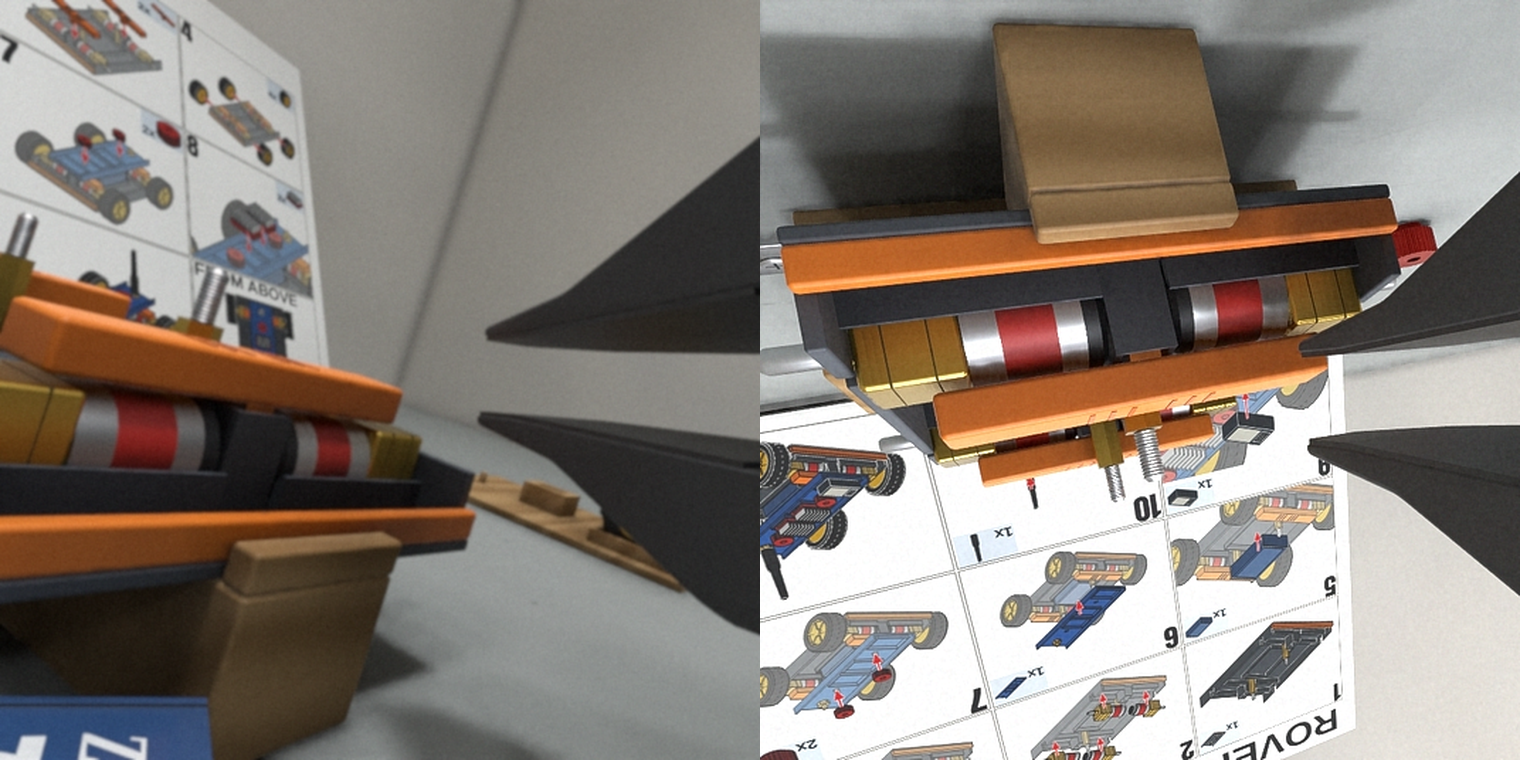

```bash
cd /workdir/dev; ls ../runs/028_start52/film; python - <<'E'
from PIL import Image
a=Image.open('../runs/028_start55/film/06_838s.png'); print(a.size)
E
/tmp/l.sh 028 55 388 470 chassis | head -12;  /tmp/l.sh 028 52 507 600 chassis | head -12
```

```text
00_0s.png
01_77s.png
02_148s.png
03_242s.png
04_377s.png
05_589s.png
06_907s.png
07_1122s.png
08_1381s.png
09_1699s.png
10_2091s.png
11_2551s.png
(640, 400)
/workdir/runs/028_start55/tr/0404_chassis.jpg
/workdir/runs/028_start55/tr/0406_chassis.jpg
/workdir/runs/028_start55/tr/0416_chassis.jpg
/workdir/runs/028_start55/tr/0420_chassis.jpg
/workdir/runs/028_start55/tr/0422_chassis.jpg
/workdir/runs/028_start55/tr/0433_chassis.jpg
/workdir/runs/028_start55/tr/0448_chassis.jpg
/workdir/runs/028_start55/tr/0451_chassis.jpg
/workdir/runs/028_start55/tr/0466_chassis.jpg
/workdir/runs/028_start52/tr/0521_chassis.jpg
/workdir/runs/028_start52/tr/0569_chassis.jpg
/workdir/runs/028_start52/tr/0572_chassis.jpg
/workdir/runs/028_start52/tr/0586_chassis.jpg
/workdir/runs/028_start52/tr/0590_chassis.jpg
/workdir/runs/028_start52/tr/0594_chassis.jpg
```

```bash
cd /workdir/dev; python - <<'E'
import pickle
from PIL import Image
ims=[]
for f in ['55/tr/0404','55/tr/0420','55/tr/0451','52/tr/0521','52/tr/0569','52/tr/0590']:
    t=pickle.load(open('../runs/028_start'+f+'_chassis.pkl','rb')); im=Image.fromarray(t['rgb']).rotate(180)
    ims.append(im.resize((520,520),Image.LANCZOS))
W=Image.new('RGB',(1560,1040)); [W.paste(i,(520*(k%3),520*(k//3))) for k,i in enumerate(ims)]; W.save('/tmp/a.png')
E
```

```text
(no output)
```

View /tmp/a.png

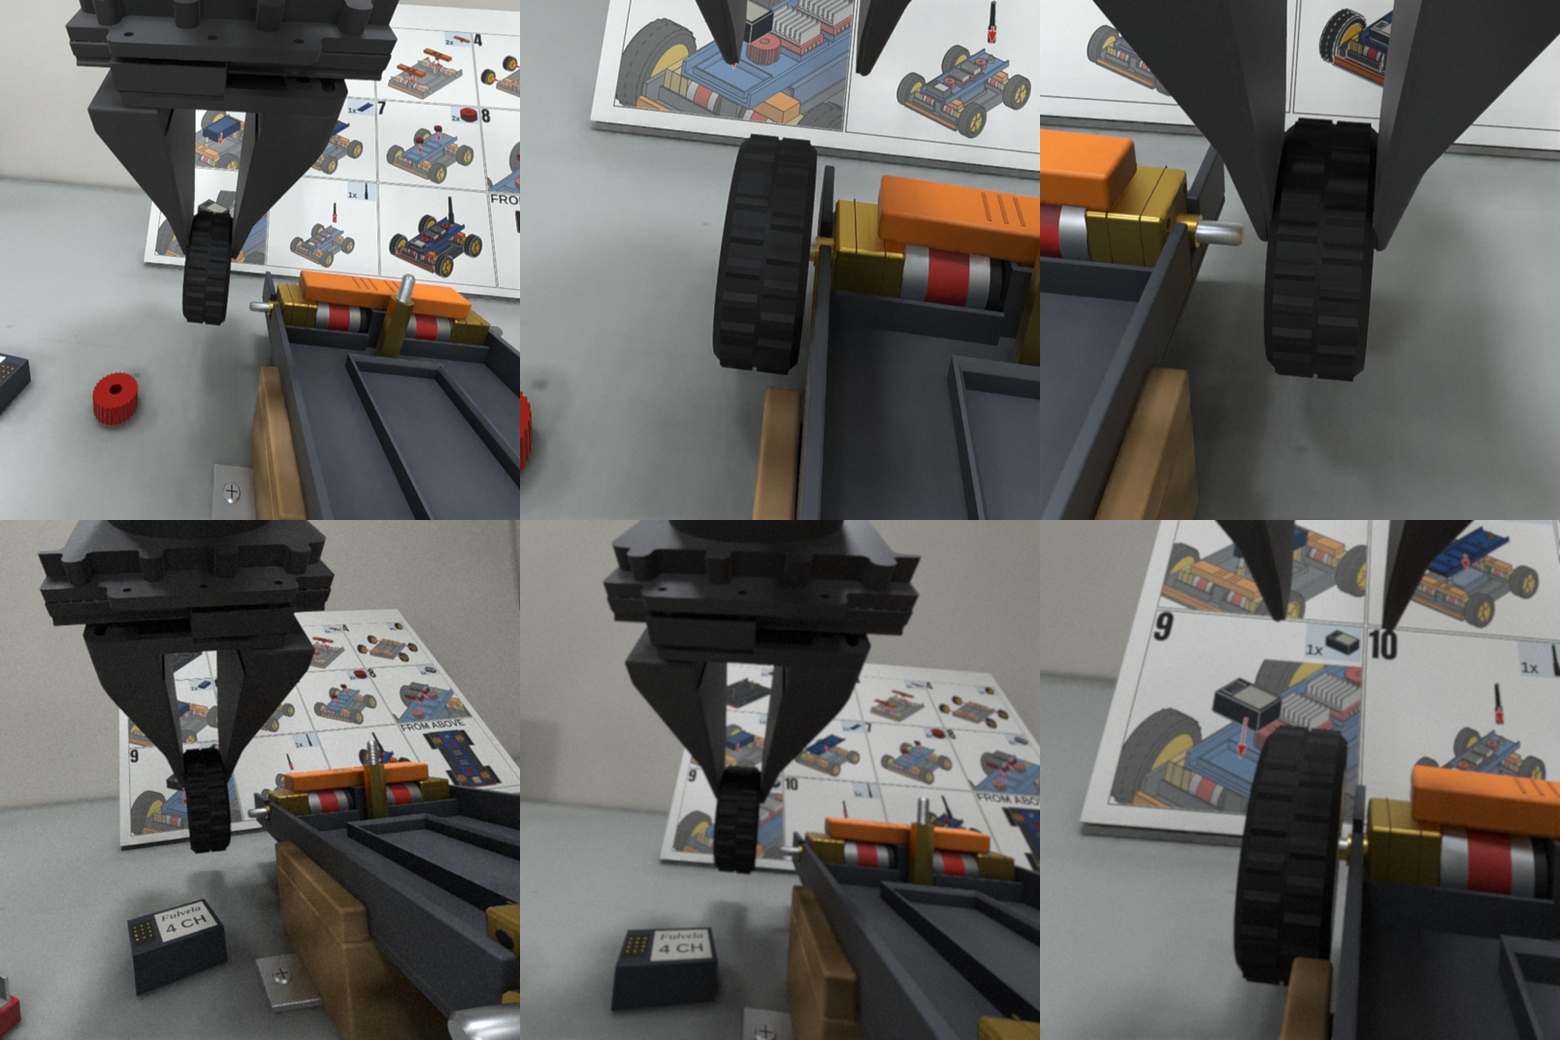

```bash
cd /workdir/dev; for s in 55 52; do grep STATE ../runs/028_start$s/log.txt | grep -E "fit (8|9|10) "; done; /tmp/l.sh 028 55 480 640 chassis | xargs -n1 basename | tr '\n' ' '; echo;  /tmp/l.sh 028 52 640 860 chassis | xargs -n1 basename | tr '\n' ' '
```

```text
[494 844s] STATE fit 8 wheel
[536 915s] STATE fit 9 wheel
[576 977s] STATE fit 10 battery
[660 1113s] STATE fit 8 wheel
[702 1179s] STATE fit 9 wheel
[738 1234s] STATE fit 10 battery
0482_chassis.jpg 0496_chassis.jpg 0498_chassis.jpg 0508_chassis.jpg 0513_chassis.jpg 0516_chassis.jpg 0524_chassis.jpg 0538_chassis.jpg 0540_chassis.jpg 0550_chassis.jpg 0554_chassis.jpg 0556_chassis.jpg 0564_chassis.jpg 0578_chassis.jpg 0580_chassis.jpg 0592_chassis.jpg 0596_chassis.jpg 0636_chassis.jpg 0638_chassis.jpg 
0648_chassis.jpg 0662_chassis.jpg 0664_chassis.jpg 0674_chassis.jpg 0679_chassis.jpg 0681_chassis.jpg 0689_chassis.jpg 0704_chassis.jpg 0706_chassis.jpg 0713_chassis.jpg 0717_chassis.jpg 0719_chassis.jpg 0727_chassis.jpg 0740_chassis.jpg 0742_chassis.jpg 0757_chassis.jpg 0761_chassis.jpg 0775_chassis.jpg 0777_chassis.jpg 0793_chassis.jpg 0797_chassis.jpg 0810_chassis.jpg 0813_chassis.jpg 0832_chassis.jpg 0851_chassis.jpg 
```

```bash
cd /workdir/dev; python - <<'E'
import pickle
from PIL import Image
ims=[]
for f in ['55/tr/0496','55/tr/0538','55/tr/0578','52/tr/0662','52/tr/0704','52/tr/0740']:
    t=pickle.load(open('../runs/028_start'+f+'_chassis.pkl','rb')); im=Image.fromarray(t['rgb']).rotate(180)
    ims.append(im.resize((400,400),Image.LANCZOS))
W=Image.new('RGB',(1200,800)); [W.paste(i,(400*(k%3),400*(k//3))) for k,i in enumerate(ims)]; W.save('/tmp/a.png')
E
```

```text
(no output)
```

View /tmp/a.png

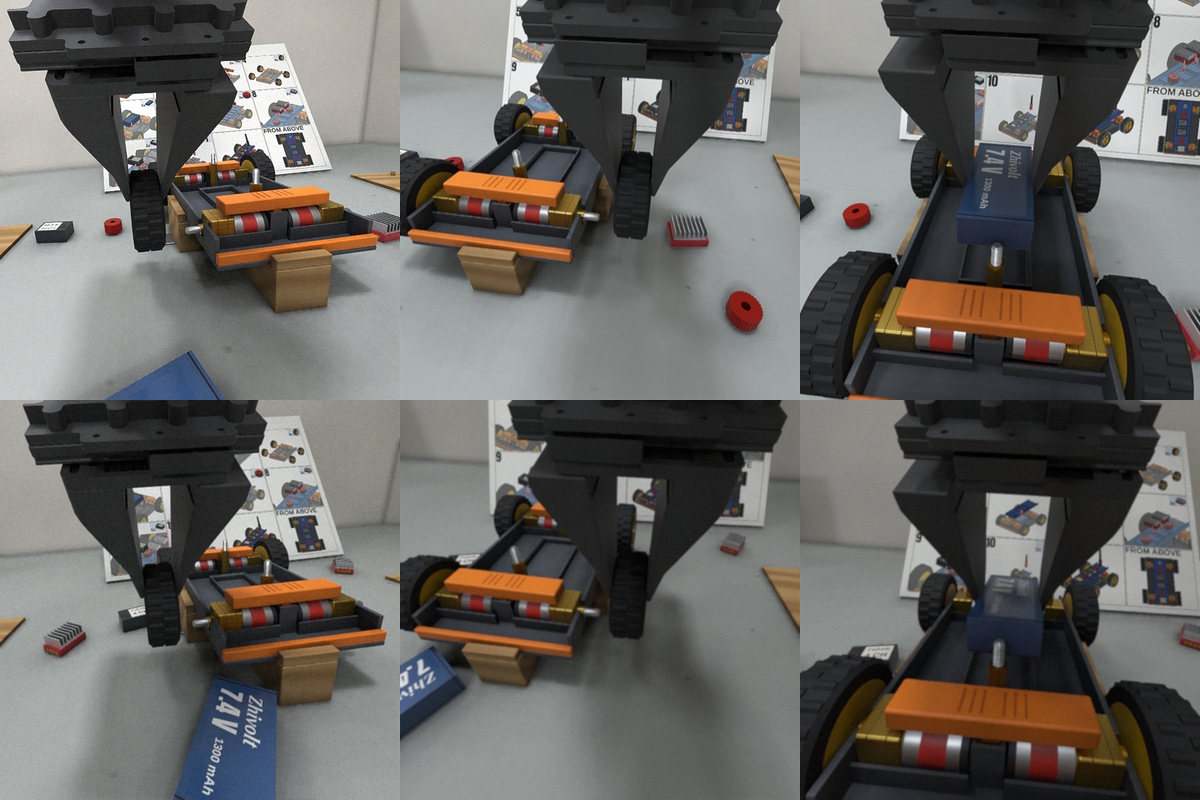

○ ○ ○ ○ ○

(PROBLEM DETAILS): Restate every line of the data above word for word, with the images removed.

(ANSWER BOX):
```bash
cd /workdir/dev; ls ../runs/028_start52/film; python - <<'E'
from PIL import Image
a=Image.open('../runs/028_start55/film/06_838s.png'); print(a.size)
E
/tmp/l.sh 028 55 388 470 chassis | head -12;  /tmp/l.sh 028 52 507 600 chassis | head -12
```

```text
00_0s.png
01_77s.png
02_148s.png
03_242s.png
04_377s.png
05_589s.png
06_907s.png
07_1122s.png
08_1381s.png
09_1699s.png
10_2091s.png
11_2551s.png
(640, 400)
/workdir/runs/028_start55/tr/0404_chassis.jpg
/workdir/runs/028_start55/tr/0406_chassis.jpg
/workdir/runs/028_start55/tr/0416_chassis.jpg
/workdir/runs/028_start55/tr/0420_chassis.jpg
/workdir/runs/028_start55/tr/0422_chassis.jpg
/workdir/runs/028_start55/tr/0433_chassis.jpg
/workdir/runs/028_start55/tr/0448_chassis.jpg
/workdir/runs/028_start55/tr/0451_chassis.jpg
/workdir/runs/028_start55/tr/0466_chassis.jpg
/workdir/runs/028_start52/tr/0521_chassis.jpg
/workdir/runs/028_start52/tr/0569_chassis.jpg
/workdir/runs/028_start52/tr/0572_chassis.jpg
/workdir/runs/028_start52/tr/0586_chassis.jpg
/workdir/runs/028_start52/tr/0590_chassis.jpg
/workdir/runs/028_start52/tr/0594_chassis.jpg
```

```bash
cd /workdir/dev; python - <<'E'
import pickle
from PIL import Image
ims=[]
for f in ['55/tr/0404','55/tr/0420','55/tr/0451','52/tr/0521','52/tr/0569','52/tr/0590']:
    t=pickle.load(open('../runs/028_start'+f+'_chassis.pkl','rb')); im=Image.fromarray(t['rgb']).rotate(180)
    ims.append(im.resize((520,520),Image.LANCZOS))
W=Image.new('RGB',(1560,1040)); [W.paste(i,(520*(k%3),520*(k//3))) for k,i in enumerate(ims)]; W.save('/tmp/a.png')
E
```

```text
(no output)
```

View /tmp/a.png


```bash
cd /workdir/dev; for s in 55 52; do grep STATE ../runs/028_start$s/log.txt | grep -E "fit (8|9|10) "; done; /tmp/l.sh 028 55 480 640 chassis | xargs -n1 basename | tr '\n' ' '; echo;  /tmp/l.sh 028 52 640 860 chassis | xargs -n1 basename | tr '\n' ' '
```

```text
[494 844s] STATE fit 8 wheel
[536 915s] STATE fit 9 wheel
[576 977s] STATE fit 10 battery
[660 1113s] STATE fit 8 wheel
[702 1179s] STATE fit 9 wheel
[738 1234s] STATE fit 10 battery
0482_chassis.jpg 0496_chassis.jpg 0498_chassis.jpg 0508_chassis.jpg 0513_chassis.jpg 0516_chassis.jpg 0524_chassis.jpg 0538_chassis.jpg 0540_chassis.jpg 0550_chassis.jpg 0554_chassis.jpg 0556_chassis.jpg 0564_chassis.jpg 0578_chassis.jpg 0580_chassis.jpg 0592_chassis.jpg 0596_chassis.jpg 0636_chassis.jpg 0638_chassis.jpg 
0648_chassis.jpg 0662_chassis.jpg 0664_chassis.jpg 0674_chassis.jpg 0679_chassis.jpg 0681_chassis.jpg 0689_chassis.jpg 0704_chassis.jpg 0706_chassis.jpg 0713_chassis.jpg 0717_chassis.jpg 0719_chassis.jpg 0727_chassis.jpg 0740_chassis.jpg 0742_chassis.jpg 0757_chassis.jpg 0761_chassis.jpg 0775_chassis.jpg 0777_chassis.jpg 0793_chassis.jpg 0797_chassis.jpg 0810_chassis.jpg 0813_chassis.jpg 0832_chassis.jpg 0851_chassis.jpg 
```

```bash
cd /workdir/dev; python - <<'E'
import pickle
from PIL import Image
ims=[]
for f in ['55/tr/0496','55/tr/0538','55/tr/0578','52/tr/0662','52/tr/0704','52/tr/0740']:
    t=pickle.load(open('../runs/028_start'+f+'_chassis.pkl','rb')); im=Image.fromarray(t['rgb']).rotate(180)
    ims.append(im.resize((400,400),Image.LANCZOS))
W=Image.new('RGB',(1200,800)); [W.paste(i,(400*(k%3),400*(k//3))) for k,i in enumerate(ims)]; W.save('/tmp/a.png')
E
```

```text
(no output)
```

View /tmp/a.png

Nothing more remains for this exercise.